Ночью Ирина долго не могла уснуть: она думала о том, что Володя написал в тетрадке. Ей казалось, что она погружается в какую-то горячую темную жизнь. Странные, сбивчивые звуки — это и есть птичий язык, который непонятен человеку. В испуге она повторяла привычные ей слова: «Володя… уснуть… лекции… Лена…» Но это ее не успокаивало. Тогда она встала, зажгла свет и недоверчиво взяла в руки тетрадь. Она увидала не слова, но почерк, ровный и все же напряженный. Только концы строк, неожиданно спадавшие вниз, выдавали волнение. Ирина не перечла написанного — она знала все наизусть. Она вытянула листок из тетради и немного замешкалась. Но потом она его разорвала. Так вечером она выносила из комнаты черемуху или жасмин, выносила с жалостью и с опаской, зная, что от цветов болит голова и что ночью человек беззащитен. Она легла успокоенная и быстро заснула. Это было давно — тогда Володя еще приходил к ней.

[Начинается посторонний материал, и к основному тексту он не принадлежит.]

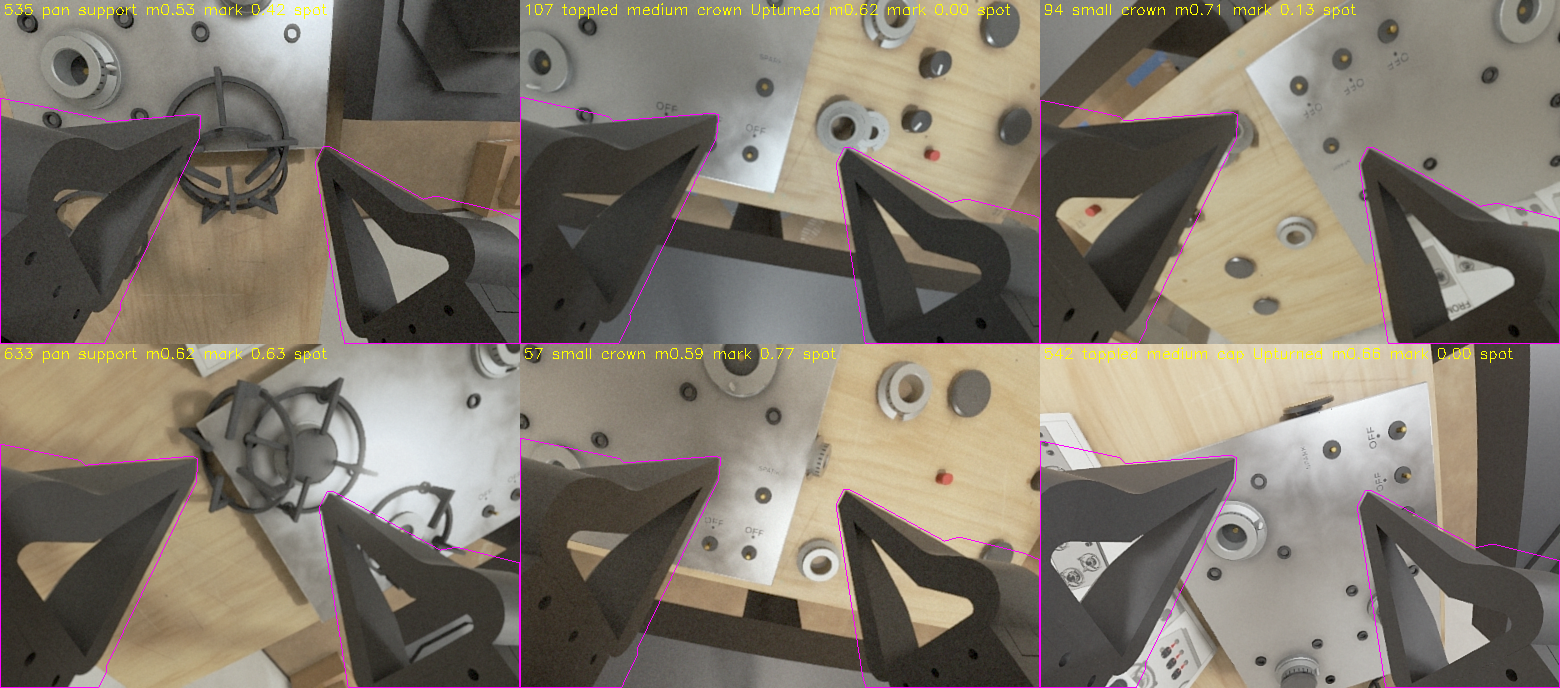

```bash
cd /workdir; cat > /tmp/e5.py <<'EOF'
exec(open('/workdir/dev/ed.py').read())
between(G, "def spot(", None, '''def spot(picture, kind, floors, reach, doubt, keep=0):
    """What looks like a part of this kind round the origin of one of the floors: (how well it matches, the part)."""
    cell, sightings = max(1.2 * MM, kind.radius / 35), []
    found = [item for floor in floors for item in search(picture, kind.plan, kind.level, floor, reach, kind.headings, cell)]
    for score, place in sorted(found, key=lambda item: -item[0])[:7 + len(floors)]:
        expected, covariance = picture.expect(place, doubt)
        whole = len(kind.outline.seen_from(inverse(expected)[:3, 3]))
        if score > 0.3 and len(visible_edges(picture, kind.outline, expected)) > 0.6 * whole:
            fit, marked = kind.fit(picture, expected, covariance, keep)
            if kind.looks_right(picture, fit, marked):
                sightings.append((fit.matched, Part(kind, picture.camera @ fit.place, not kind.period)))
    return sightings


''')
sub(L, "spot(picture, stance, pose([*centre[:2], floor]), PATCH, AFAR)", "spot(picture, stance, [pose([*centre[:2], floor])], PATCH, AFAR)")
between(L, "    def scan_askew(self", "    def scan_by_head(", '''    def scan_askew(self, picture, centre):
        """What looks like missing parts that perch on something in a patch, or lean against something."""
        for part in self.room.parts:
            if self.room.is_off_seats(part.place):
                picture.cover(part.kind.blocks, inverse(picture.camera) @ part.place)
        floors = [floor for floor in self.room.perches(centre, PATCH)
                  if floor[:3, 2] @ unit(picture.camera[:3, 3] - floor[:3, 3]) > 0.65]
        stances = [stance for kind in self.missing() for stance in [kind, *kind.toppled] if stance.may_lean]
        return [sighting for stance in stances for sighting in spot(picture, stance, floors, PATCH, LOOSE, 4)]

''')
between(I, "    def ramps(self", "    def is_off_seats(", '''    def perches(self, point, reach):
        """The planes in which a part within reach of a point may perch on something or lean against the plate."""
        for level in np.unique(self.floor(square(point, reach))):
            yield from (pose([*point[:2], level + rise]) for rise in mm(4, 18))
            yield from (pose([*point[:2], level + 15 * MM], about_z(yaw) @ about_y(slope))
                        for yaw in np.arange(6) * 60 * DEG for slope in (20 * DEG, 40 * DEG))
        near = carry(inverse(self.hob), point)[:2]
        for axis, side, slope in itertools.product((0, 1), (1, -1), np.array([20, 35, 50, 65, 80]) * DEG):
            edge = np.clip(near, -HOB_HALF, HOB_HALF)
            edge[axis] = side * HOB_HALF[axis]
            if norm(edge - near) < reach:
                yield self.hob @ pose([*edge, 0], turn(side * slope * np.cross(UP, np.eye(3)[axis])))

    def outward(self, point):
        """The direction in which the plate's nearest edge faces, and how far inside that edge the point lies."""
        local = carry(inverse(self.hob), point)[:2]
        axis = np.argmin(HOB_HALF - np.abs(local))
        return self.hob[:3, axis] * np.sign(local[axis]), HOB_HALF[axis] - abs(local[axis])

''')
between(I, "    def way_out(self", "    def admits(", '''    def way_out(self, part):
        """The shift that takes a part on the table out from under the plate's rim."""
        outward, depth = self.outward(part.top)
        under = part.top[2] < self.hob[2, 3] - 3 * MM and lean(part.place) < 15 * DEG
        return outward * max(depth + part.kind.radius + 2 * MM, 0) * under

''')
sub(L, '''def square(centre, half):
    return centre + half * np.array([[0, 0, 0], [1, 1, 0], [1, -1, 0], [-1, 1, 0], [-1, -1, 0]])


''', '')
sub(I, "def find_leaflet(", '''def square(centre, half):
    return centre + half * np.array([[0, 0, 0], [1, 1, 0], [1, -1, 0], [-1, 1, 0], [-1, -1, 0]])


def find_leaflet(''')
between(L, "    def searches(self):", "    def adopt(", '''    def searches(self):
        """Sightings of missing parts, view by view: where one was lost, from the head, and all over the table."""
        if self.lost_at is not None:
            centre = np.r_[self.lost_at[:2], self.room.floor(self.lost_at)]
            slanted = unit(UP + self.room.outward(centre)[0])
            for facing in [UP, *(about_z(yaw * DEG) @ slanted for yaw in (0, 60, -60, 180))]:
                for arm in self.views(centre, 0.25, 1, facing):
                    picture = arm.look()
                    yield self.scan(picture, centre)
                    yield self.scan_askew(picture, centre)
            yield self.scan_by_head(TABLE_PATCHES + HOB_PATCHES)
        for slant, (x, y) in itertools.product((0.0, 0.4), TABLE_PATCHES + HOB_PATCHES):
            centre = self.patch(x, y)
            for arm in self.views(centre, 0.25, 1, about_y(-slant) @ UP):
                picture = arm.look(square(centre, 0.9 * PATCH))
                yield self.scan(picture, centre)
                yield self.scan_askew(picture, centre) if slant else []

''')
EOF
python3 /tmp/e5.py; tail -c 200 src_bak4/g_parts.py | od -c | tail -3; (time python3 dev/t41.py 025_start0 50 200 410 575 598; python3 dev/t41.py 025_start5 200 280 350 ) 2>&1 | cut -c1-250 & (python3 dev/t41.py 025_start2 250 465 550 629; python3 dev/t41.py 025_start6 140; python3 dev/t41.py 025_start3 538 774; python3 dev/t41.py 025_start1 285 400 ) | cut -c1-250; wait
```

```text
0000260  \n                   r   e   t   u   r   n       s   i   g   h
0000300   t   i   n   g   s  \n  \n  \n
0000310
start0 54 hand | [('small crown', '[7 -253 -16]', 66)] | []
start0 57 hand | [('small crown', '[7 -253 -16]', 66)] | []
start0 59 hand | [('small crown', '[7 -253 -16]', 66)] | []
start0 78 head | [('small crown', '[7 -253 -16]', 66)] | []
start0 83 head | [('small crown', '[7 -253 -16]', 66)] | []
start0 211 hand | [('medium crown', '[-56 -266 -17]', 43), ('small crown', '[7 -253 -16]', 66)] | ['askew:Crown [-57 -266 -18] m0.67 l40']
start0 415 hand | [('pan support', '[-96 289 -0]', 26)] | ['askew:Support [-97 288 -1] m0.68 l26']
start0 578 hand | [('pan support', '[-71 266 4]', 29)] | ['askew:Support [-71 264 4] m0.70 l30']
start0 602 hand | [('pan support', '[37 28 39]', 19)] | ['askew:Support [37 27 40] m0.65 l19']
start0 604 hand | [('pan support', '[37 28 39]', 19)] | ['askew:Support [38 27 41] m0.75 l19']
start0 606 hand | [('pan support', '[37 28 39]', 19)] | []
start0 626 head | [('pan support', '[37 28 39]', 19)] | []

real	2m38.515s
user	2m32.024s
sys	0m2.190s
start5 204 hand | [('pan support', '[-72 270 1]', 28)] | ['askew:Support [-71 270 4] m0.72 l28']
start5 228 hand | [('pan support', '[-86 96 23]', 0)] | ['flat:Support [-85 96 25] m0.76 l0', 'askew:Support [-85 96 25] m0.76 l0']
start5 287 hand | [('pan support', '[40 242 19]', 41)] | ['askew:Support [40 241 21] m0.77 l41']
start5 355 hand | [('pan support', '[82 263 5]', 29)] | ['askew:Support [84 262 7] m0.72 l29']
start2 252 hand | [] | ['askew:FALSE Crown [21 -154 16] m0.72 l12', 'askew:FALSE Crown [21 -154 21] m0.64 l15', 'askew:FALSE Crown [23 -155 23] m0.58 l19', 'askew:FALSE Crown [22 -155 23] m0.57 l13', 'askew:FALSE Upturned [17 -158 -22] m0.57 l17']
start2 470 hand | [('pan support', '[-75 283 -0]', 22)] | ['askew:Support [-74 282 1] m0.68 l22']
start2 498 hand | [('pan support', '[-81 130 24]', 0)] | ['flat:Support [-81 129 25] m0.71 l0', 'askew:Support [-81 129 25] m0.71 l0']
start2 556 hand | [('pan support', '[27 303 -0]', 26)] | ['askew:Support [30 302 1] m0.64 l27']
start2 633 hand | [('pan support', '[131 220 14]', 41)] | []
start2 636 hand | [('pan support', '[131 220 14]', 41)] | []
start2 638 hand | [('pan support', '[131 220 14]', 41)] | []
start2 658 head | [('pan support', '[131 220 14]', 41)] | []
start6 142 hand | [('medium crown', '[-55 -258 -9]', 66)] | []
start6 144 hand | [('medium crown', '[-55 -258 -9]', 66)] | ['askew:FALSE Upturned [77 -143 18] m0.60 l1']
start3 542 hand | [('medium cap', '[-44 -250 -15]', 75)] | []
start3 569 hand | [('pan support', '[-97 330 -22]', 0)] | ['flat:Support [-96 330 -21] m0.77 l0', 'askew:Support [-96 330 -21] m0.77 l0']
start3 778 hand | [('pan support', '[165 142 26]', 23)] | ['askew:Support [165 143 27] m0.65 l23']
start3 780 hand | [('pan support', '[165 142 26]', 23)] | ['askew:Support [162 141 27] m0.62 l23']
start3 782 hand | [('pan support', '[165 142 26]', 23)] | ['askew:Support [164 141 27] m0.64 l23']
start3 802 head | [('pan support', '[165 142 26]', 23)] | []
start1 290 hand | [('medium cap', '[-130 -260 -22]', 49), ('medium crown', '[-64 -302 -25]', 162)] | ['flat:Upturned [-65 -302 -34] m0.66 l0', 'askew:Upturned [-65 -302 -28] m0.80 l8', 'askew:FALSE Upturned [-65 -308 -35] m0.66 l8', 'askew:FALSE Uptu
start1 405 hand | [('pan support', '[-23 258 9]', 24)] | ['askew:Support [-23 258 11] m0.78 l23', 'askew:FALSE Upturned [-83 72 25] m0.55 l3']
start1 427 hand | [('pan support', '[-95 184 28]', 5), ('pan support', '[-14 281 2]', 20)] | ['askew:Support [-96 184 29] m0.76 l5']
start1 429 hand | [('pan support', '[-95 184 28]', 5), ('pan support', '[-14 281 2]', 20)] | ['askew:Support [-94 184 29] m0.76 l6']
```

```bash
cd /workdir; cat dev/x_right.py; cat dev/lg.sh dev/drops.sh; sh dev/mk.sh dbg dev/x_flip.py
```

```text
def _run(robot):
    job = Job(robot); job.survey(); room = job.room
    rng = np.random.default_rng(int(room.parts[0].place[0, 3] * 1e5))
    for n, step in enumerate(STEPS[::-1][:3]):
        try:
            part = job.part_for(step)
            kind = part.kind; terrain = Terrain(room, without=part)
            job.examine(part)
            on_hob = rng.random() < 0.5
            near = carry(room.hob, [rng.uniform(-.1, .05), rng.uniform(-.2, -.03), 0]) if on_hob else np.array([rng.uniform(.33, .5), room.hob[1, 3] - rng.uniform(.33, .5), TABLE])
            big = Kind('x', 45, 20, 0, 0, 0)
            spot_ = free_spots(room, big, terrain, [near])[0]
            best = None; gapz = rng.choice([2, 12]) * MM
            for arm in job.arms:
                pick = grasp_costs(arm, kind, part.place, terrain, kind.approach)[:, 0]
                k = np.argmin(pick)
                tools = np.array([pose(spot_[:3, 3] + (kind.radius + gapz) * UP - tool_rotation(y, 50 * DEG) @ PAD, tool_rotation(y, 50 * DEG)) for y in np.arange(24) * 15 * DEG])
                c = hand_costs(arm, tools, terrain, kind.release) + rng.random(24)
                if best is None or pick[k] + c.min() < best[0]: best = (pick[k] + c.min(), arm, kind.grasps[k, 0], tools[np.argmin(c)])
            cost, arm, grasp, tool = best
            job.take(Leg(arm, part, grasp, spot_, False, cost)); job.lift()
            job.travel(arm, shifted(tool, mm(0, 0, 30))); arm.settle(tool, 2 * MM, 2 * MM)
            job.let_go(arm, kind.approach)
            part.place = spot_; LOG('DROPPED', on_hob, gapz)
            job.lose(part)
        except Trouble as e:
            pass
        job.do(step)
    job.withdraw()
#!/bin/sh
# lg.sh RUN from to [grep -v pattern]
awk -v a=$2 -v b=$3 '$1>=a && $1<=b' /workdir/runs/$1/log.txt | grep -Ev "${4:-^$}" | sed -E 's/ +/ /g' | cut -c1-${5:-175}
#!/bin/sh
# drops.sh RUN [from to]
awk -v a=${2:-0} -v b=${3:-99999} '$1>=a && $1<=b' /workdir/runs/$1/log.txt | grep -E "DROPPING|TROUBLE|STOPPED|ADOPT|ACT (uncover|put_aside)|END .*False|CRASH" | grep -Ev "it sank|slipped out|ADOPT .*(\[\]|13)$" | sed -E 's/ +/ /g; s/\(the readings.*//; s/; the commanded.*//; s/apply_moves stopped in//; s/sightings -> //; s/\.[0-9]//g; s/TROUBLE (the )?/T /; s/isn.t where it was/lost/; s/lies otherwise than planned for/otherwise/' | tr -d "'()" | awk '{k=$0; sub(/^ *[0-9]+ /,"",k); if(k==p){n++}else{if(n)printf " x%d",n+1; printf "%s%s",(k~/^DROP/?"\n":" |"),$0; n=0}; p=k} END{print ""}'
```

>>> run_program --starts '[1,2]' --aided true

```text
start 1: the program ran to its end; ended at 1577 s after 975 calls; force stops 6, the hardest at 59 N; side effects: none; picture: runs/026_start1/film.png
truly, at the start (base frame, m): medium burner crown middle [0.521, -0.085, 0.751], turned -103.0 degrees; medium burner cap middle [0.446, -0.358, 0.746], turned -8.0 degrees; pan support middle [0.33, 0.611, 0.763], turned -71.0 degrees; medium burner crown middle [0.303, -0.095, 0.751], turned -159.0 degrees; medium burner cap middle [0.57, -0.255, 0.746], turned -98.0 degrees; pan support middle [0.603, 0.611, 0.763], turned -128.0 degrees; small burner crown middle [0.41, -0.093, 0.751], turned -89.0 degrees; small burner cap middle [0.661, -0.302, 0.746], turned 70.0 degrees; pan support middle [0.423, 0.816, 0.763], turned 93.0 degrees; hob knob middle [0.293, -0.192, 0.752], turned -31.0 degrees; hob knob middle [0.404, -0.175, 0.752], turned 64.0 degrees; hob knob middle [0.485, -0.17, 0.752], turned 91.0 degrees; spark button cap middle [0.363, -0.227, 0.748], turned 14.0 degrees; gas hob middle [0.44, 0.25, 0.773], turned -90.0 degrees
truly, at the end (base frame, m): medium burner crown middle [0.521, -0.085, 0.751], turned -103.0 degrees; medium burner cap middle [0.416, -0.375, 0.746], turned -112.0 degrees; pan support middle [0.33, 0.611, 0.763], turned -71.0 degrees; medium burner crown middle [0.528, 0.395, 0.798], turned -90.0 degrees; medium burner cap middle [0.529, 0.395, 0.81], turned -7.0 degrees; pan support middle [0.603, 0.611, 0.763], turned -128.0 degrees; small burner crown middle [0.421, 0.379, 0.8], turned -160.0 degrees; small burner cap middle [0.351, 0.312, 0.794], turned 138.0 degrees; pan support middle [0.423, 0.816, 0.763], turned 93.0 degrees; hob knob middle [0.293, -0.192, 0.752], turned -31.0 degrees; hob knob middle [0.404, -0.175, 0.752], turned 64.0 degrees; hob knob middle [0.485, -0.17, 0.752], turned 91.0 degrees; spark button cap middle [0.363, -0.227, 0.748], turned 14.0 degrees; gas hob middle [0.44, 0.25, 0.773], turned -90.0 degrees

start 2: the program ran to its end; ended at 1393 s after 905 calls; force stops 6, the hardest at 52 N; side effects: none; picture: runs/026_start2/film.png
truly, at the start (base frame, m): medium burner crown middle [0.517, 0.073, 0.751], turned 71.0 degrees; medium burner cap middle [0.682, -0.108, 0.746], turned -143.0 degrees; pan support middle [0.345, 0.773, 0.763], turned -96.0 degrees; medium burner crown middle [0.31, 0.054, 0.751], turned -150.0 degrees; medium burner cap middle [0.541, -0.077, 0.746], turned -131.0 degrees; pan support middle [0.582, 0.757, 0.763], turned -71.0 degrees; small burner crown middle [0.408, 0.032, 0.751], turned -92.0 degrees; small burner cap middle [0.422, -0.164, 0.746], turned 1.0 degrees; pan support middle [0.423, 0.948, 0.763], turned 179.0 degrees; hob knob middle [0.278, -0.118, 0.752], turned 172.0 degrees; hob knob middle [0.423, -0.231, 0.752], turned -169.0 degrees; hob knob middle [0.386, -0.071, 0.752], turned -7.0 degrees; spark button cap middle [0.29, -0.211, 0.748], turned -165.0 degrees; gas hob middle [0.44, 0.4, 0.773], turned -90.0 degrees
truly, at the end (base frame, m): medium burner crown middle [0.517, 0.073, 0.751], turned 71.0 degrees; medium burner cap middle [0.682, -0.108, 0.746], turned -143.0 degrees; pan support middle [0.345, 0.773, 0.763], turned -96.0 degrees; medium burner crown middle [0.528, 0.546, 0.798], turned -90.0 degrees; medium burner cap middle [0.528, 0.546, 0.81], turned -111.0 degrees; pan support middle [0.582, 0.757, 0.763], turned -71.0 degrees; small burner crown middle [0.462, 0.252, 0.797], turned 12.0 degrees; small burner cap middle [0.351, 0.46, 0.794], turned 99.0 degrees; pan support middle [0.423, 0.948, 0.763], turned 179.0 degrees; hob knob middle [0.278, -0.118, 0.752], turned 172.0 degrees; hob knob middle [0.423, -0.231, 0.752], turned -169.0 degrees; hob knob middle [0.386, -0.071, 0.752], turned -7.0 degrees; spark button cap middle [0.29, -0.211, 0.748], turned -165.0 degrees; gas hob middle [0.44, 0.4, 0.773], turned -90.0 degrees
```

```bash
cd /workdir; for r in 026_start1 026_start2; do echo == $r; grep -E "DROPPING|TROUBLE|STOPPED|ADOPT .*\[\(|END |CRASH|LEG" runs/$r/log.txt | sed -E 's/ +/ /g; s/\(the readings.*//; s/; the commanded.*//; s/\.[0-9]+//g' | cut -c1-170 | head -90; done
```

Профессор Зарьялов долго говорил о будущем Кузнецка. На юг от Тельбесса находятся еще малообследованные пространства. По данным разведки, там имеются огромные залежи руды. Возможно, что через несколько лет Кузнецк перестанет нуждаться в уральской руде. Дальше Зарьялов приступил к характеристике пород, и здесь-то Ирина, на минуту забывшись, потеряла нить его слов. Произошло это потому, что Зарьялов упомянул о «пустой породе». Ирина вздрогнула: об этом говорил и Володя в тот последний вечер!.. Она досадливо нахмурилась: ей показалось недостойным и унизительным во время серьезной лекции думать о своих мелких невзгодах.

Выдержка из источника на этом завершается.